Чехов посетил Толстого в июле 1895 года в Ясной Поляне, так состоялась их первая встреча. Лев Николаевич написал своему сыну Льву Львовичу: «Чехов был у нас, и он понравился мне. Он очень даровит и сердце у него должно быть доброе, но до сих пор нет у него своей определенной точки зрения».
Чехов относился к Толстому с огромным уважением. В жизни самого Антона Павловича было даже время увлечения идеями Толстого. Антон Павлович считал Толстого не только писателем, автором «Войны и мира», произведения, которое он так любил, но и личностью, великим человеком, с которым ему довелось быть в достаточно близких личных отношениях. Особое развитие эти отношения получили во время тяжелой болезни Льва Николаевича в 1901—1902 годах. Толстой со своей семьей отправился в Крым, жил в Гаспре, недалеко от ялтинской дачи самого Чехова.

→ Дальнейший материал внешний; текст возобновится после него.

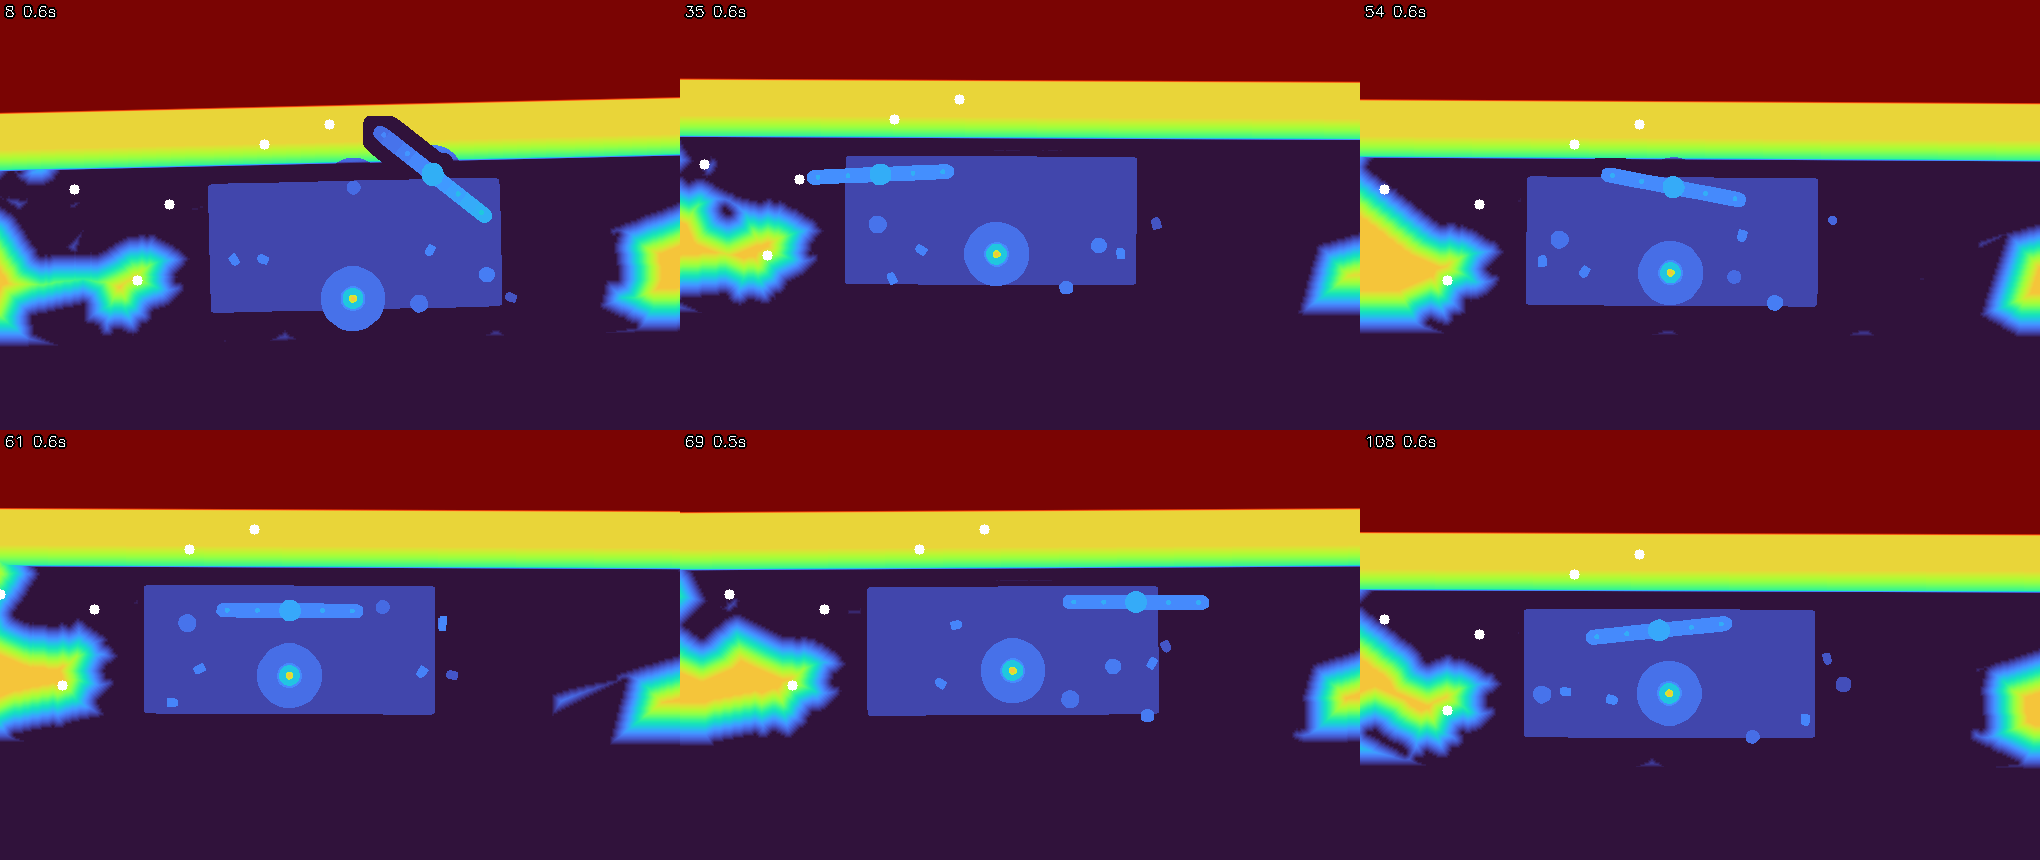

Еще 28 января 1900 года в «Новом времени» появился отрывок из чеховского письма, в котором Антон Павлович выражает свое отношение к личности и творчеству Льва Николаевича: «Я боюсь смерти Толстого. Если бы он умер, то у меня в жизни образовалось бы большое пустое место. Во-первых, я ни одного человека не любил так, как его; я человек неверующий, но из всех вер считаю наиболее близкой и подходящей для себя именно его веру. Во-вторых, когда в литературе есть Толстой, то легко и приятно быть литератором; даже сознавать, что ничего не сделал и не делаешь, не так страшно, так как Толстой делает за всех. Его деятельность служит оправданием тех упований и чаяний, какие на литературу возлагаются. В-третьих, Толстой стоит крепко, авторитет у него громадный, и пока он жив, дурные вкусы в литературе, всякое пошлячество, наглое и слезливое, всякие шершавые, озлобленные самолюбия будут далеко и глубоко в тени. Только один его нравственный авторитет способен держать на известной высоте так называемые литературные настроения и течения. Без него бы это было беспастушное стадо или каша, в которой трудно было бы разобраться». 25 марта 1908 года Толстой сказал: «Я не знал, что он меня так любил».
Как вспоминала С.А. Толстая, Лев Николаевич с глубокой скорбью воспринял смерть Чехова. Толстой писал: «Чехов был несравненный художник… Именно несравненный… Художник жизни… И достоинство его творчества то, что оно понятно и сродно не только всякому русскому, но и всякому человеку вообще… А это главное… Он был искренним, а это великое достоинство; он писал о том, что видел и как видел… И благодаря искренности его, он создал новые, совершенно новые, по-моему, для всего мира формы письма, подобных которым я не встречал нигде. Его язык — это необычный язык. Я помню, когда я его в первый раз начал читать, он мне показался каким-то странным, „нескладным“; но как только я вчитался, так этот язык захватил меня… Да, именно, благодаря этой „нескладности“… он захватывает необычайно и, точно без всякой воли вашей, вкладывает вам в душу прекрасные художественные образы… он один из тех редких писателей, которых, как Диккенса и Пушкина и немногих подобных, можно много, много раз перечитывать… смерть Чехова это большая потеря для нас, тем более, что кроме несравненного художника мы лишились в нем прелестного, искреннего и честного человека… Это был обаятельный человек; скромный, милый…».
26 апреля 1905 года Д.П. Маковицкий записал слова Льва Николаевича: «Чехов был огромный талант, у него было богатое воображение, у него было богатство образов, как ни у кого».
В «Круг чтения» Л.Н. Толстой включил два особенно любимых им рассказа Чехова — «Беглец» и «Душечка». К рассказу «Душечка» Лев Николаевич написал послесловие, в котором выразил свое несогласие с позицией Чехова. Лев Николаевич исключает из текста чеховскую иронию по отношению к героине, делая все для того, чтобы она соответствовала толстовскому идеалу женщины.
В послесловии Толстой писал: «Я учился ездить на велосипеде в манеже… На другом конце манежа училась ездить дама. Я подумал о том, как бы мне не помешать этой даме, и стал смотреть на нее. И, глядя на нее, я стал невольно все больше и больше приближаться к ней, и, несмотря на то, что она, заметив опасность, спешила удалиться, я наехал на нее и свалил, т. е. сделал совершенно противоположное тому, что хотел, только потому, что направил на нее усиленное внимание. То же самое, только обратное, случилось с Чеховым: он хотел свалить Душечку и обратил на нее усиленное внимание поэта и вознес ее».